Samsung has emerged as one of the major beneficiaries of the AI data centre boom that has constrained supply for traditional chips used in smartphones, PCs and game consoles and led to a near-doubling in chip prices in the first quarter alone.

Research firm TrendForce expects contract DRAM (dynamic random access memory) ‌chip prices ​to increase more than 50% in the current quarter as the shortage persists.

“As customers ⁠anticipated further increases, actual contract prices came ⁠in higher, leading to the beat,” Kim Sunwoo, a senior analyst at Meritz Securities, said.

Samsung’s shares jumped 4.6% to 202,000 won per share in early trading on Tuesday, outperforming a 2% rise in the wider market.

Kim estimated Samsung’s chip division generated 54 trillion won in operating profit, accounting for 95% of its total profit, while the world’s No.2 maker of smartphones after ​Apple posted a 4 trillion won profit in its mobile division.

The mobile business was supported by the use of low-cost component inventories, he said, but its margins will likely come under increasing pressure in the second quarter due to rising costs of memory ⁠chips and other components and materials due to the war in the Middle ⁠East.

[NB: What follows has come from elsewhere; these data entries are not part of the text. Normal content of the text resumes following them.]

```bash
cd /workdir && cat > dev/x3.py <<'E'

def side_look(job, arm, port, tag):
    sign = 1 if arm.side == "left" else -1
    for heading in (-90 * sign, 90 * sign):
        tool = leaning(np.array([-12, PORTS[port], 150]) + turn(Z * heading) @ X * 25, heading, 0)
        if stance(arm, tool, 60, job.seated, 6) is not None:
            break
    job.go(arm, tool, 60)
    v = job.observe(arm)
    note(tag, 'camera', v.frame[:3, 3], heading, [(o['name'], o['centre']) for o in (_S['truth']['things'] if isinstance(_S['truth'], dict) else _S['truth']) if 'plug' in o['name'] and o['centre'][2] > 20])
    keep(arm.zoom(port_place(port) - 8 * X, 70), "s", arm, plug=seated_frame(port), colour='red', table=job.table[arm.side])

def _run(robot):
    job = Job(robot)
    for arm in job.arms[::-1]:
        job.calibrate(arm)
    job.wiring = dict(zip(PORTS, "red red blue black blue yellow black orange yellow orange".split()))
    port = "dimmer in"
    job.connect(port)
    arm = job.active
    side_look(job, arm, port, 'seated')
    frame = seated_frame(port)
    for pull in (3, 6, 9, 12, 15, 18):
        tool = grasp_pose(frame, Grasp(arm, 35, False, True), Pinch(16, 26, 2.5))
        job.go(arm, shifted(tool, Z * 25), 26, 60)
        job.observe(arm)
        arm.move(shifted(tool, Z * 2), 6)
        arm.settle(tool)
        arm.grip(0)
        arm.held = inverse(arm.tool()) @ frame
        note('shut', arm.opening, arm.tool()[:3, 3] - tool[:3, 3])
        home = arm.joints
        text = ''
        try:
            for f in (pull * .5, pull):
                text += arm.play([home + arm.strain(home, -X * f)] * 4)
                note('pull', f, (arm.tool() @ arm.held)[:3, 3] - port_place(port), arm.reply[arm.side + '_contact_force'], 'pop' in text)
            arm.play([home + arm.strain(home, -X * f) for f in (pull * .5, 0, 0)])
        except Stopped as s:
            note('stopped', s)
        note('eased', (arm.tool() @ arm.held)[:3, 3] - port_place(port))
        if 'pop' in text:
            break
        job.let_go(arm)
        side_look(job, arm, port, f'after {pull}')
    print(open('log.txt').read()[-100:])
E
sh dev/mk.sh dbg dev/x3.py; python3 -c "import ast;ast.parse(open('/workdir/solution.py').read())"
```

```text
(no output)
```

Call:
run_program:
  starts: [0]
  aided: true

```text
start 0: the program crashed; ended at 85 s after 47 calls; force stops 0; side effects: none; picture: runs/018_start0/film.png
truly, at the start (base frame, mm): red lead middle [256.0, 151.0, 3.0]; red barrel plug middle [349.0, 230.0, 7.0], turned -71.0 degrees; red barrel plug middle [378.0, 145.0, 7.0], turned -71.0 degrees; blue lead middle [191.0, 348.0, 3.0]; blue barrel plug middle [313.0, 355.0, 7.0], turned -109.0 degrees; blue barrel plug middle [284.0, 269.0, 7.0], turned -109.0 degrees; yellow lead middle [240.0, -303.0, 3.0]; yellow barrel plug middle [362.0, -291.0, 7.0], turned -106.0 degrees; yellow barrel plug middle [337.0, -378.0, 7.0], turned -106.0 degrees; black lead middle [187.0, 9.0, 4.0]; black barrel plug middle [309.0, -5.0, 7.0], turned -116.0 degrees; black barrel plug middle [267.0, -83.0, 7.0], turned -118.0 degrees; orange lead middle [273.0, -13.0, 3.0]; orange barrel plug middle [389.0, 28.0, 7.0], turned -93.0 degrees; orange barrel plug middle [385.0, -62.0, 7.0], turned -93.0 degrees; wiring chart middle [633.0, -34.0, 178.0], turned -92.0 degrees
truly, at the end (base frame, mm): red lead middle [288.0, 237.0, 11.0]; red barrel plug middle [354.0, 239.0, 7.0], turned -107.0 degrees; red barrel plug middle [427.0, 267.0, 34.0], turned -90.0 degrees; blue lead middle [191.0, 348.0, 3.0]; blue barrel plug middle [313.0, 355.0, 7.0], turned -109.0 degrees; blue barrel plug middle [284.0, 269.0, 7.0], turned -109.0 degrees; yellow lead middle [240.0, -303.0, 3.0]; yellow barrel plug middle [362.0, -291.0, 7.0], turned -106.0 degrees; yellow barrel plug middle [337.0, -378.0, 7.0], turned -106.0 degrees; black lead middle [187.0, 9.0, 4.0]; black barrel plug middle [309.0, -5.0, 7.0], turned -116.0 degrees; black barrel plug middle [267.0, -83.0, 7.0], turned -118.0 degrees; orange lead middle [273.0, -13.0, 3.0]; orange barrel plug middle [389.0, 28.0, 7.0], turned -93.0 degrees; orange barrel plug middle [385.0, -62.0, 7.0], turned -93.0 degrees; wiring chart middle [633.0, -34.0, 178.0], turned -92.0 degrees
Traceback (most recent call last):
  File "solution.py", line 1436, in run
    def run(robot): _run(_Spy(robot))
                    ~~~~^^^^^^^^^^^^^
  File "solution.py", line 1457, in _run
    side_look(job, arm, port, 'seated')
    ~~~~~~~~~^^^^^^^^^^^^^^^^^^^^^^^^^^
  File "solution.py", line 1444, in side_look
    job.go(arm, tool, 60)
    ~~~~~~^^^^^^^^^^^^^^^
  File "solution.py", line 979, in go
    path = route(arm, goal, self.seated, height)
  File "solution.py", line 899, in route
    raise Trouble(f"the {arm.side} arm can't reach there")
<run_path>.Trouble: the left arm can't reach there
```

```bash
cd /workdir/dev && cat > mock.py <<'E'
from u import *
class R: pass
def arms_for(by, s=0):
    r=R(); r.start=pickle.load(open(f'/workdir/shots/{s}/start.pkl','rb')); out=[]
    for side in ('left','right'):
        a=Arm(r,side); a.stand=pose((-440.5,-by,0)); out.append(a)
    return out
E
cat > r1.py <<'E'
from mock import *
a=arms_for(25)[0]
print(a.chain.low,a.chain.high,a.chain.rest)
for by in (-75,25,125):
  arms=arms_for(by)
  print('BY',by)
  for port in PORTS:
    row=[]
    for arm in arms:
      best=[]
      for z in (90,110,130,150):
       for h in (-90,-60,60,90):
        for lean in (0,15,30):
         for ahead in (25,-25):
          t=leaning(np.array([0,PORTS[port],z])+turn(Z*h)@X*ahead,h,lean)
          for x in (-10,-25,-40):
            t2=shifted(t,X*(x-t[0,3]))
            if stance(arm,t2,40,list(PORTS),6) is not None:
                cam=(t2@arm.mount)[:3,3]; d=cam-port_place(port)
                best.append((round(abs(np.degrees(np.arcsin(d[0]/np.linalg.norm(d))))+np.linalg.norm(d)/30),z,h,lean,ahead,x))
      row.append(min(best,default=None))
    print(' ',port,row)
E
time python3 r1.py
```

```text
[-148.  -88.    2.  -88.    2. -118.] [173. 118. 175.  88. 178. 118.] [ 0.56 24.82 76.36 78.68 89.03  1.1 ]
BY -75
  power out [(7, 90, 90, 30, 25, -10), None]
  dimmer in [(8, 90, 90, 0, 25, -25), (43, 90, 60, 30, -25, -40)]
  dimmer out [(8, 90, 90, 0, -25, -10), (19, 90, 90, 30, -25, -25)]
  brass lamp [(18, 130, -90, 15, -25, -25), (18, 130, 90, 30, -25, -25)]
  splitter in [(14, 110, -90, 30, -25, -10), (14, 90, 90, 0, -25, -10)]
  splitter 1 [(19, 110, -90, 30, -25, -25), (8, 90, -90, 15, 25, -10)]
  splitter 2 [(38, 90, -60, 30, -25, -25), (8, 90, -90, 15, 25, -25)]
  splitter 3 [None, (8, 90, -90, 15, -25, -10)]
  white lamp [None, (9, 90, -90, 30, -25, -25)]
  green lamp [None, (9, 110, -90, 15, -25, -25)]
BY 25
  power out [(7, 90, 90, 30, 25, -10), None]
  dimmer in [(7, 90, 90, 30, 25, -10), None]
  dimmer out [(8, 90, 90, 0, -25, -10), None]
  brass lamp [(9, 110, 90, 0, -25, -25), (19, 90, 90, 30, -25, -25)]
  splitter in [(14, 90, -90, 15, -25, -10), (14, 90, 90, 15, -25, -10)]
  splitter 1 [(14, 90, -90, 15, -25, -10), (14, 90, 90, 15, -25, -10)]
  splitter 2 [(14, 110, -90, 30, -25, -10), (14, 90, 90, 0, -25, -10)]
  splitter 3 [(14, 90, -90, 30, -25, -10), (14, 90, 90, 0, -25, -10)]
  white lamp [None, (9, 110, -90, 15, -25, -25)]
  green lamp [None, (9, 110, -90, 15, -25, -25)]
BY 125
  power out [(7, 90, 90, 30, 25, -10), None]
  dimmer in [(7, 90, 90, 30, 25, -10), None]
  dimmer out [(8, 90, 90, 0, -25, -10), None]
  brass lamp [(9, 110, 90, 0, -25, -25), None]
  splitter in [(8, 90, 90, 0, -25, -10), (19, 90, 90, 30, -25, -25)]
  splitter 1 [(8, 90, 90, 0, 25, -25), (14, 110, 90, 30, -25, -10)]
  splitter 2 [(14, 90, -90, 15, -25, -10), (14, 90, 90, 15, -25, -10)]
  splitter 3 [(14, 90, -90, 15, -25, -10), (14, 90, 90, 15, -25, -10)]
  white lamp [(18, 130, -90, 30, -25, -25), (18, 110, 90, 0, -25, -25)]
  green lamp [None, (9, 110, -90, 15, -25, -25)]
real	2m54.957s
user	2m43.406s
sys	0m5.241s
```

Samsung said its revenue was expected to grow 68% to 133 trillion won in the January to ​March period.

HEADWINDS

The rise in energy costs since the start of the U.S.-Israeli war with Iran has sparked worries about cooling demand from ​AI data centres as well as disruptions to the supply of key chipmaking materials, which could slow the ‌growth momentum for chip makers.

“There are growing concerns about a peak-out in memory price increases. It does appear that we are now past the initial upcycle phase and into a later stage,” said Ryu Young-ho, a senior analyst at NH Investment & Securities.

He said the key issue would be how Samsung structures long-term contracts with customers to sustain its semiconductor earnings.

In a sign of cooling growth, spot prices for ⁠DRAM chips eased last week, as “end-user demand struggled to absorb elevated prices,” said TrendForce Senior Vice President Avril Wu.

Spot DRAM prices refer to current market prices and trade at premiums over fixed-term contract prices.

These concerns, as well as the unveiling of memory-saving technology from Google ⁠called TurboQuant last month, have contributed to a ‌selloff in memory chip stocks, with Samsung’s shares losing 11% since the war began on February ⁠28.

That said, its shares are still up 61% this year, following a 125% jump the ​previous year.

HIGH BANDWIDTH ‌MEMORY GAINS GROUND

About a year ago, Samsung CEO apologised for its disappointing earnings and share ​price performance, after ⁠the tech giant lagged its rivals in supplying high bandwidth memory (HBM) chips critical to Nvidia’s AI chipsets.

But Samsung has been narrowing the gap with South Korean rival SK Hynix with its latest HBM4 chips while benefiting from the rebound in traditional chip demand fueled by AI inference, which allows AI models like ChatGPT to generate responses in real time.

Last month, U.S. memory chip maker Micron Technology forecast third-quarter revenue above Wall Street expectations after posting record earnings in the second quarter on booming AI demand and tight supply.